И вдруг остановил самого себя:
— Виноват, не то хотел для подтверждения мысли своей, а вот это: «Наша жизнь коротка, все уносит с собой, проведемте ж, друзья, эту ночь веселей». Здорово, а? Ось дывысь, мий гарный нарубок, як в этих словах точно сформулирована вся диалектика человеческой жизни. Однако мы долго балакаем. Не пора ли по такой жаре и на боковую?
— Нет, — отозвался Алексей, — я, майор, боковой среди дня не признаю.
— А чем же ее заменяешь?
— Разминками.
— Какими же?
— Умственными и физическими.
— Ничего не понимаю, — пожал плечами Убийвовк. — То ты про наилегчайшие категории по боксу, то про какие-то умственные разминки. Кто ты есть? Я вот, например, точно все про себя тебе сформулирую, загадок никаких. Военный летчик первого класса майор Григорий Убийвовк, Гриньком можешь меня кликать. Все ясно и просто. Гоняю самолеты по всей стране. Иногда и за кордон приходится. В этот гарнизон. Тьмутаракань, так сказать, только по воле командования прибыл. Самолет двухместный тренировочный пригнал. Как примут, свободен буду. Может, назад четырехтурбинный экземпляр гнать придется. В Энск, на завод. Движки заменять пора. Почти весь ресурс выработали.
— А гнать до завода долго?
— Да тысячи три по прямой будет.
— А если у движков ресурс и кончится в это время?
— Так я же первого класса летчик, хоть и в военно-транспортной авиации служу, — флегматично зевнул Убийвовк, — перегоню как-нибудь, тем более тут все степ да степ под крылом.

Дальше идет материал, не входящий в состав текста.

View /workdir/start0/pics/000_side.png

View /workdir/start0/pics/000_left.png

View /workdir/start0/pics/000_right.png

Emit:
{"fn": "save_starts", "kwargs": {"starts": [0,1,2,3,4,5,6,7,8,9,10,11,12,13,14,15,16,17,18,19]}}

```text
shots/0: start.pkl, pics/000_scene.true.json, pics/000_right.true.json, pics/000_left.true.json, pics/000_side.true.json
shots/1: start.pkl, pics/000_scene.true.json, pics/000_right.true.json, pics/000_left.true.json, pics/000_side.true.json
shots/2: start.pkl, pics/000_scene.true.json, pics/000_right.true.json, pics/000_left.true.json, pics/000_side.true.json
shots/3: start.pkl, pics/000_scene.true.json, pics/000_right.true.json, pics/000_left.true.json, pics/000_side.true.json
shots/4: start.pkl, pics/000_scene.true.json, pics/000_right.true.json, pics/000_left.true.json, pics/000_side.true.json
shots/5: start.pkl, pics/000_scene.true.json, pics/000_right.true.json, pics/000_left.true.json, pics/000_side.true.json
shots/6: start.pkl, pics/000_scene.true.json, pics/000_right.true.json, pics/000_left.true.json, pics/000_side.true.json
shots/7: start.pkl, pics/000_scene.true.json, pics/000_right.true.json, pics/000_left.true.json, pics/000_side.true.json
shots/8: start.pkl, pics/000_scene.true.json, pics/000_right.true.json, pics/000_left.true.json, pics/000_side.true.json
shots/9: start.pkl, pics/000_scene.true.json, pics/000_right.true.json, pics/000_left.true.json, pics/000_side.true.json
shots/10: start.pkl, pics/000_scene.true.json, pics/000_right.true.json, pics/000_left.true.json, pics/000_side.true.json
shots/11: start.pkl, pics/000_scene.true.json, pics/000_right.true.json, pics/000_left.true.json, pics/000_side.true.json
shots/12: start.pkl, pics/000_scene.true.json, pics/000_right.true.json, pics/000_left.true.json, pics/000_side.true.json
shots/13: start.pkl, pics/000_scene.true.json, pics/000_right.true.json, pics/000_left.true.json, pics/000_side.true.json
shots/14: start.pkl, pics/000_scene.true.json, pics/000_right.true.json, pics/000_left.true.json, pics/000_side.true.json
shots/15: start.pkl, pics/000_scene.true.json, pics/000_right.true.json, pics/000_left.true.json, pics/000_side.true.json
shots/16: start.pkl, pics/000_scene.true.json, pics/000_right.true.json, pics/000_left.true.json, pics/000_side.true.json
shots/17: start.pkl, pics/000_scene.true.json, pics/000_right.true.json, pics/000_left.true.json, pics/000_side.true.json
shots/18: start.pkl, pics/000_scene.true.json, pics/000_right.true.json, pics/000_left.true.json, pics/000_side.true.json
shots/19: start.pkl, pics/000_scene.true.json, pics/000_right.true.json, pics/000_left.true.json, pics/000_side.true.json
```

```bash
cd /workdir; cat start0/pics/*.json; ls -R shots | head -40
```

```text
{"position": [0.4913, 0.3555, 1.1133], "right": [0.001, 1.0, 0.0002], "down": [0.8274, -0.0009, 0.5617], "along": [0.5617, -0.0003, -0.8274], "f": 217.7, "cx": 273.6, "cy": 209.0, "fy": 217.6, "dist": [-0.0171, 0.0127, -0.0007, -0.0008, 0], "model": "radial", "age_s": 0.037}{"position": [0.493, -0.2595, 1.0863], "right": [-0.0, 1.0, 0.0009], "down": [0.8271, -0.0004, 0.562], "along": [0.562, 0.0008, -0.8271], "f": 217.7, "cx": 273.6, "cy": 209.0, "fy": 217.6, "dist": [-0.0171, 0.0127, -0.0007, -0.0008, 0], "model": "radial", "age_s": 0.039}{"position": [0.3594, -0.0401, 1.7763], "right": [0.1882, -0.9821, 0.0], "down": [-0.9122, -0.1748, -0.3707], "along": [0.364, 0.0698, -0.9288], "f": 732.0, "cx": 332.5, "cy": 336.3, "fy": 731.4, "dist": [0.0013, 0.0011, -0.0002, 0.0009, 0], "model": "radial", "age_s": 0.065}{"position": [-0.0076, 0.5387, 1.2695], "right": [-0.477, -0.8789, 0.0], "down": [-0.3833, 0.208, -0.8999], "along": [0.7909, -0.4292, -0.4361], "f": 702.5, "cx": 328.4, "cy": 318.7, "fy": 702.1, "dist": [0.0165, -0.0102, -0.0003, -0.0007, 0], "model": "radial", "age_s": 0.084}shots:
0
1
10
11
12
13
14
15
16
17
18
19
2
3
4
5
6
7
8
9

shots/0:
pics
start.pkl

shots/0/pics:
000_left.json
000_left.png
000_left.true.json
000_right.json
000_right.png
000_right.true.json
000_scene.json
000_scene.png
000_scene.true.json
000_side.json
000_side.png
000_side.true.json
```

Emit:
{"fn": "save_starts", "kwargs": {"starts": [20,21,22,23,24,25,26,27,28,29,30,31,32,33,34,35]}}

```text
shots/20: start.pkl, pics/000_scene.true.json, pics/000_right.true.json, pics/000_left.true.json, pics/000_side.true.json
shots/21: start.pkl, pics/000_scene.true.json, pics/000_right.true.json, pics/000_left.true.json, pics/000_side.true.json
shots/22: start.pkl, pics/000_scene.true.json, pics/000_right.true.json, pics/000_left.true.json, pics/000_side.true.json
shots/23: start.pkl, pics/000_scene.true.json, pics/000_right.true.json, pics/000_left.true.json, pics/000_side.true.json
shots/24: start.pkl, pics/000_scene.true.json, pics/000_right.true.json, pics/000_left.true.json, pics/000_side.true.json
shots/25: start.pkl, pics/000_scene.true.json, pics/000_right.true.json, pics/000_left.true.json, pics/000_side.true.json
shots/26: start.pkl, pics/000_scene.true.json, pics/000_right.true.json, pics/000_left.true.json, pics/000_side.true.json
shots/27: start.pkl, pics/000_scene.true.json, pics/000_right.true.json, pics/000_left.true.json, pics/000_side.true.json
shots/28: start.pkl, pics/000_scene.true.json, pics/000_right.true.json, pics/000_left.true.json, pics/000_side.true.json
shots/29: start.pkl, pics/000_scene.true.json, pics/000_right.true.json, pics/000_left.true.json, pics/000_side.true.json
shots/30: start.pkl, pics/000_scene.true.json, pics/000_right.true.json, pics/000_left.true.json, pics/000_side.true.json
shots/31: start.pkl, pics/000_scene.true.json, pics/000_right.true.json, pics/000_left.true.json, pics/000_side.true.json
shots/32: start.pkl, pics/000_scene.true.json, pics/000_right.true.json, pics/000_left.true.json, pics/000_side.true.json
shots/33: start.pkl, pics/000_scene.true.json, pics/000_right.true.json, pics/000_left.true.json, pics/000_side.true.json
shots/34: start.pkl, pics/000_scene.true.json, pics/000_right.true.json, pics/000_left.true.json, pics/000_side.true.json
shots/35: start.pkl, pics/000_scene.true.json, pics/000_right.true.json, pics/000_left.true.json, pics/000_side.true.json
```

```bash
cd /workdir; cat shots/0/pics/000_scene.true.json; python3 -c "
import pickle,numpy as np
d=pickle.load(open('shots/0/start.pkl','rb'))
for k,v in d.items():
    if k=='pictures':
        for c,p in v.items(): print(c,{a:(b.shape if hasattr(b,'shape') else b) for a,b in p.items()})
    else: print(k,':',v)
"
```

Горелов на него посмотрел — и ни в движениях, ни в ленивом позевывании не уловил никакой искусственности. Представил, что Убийвовк уже не однажды гонял «над степом» такие самолеты с осипшими, умирающими двигателями. Гонял опасно и трудно. Но ни взмахом бровей, ни прищуром зеленых глаз не хочет на это намекнуть. Профессия! Редко встретишь летчика, способного ею хвастаться и выдавать за геройство свое отношение к трудностям.
«Пожалуй, зря я сужу его так строго, — подумал Алексей про себя, — сколько я там насчитал? Три ноль? За этот ответ придется приплюсовать очко, пусть будет три один».
— Да разве такую машину на степь посадишь? — поинтересовался Алеша.
— Если припрет, так посадишь.
— А припирало когда-нибудь?
— Было разок.
— Ну и что же?
— Жить захотелось, когда шасси стал выпускать. Вот и балакаю теперь с вами.
— Чудной вы, майор.
— Какой уж есть. Продолжайте свои умственные и физические разминки, а мне дайте поспать.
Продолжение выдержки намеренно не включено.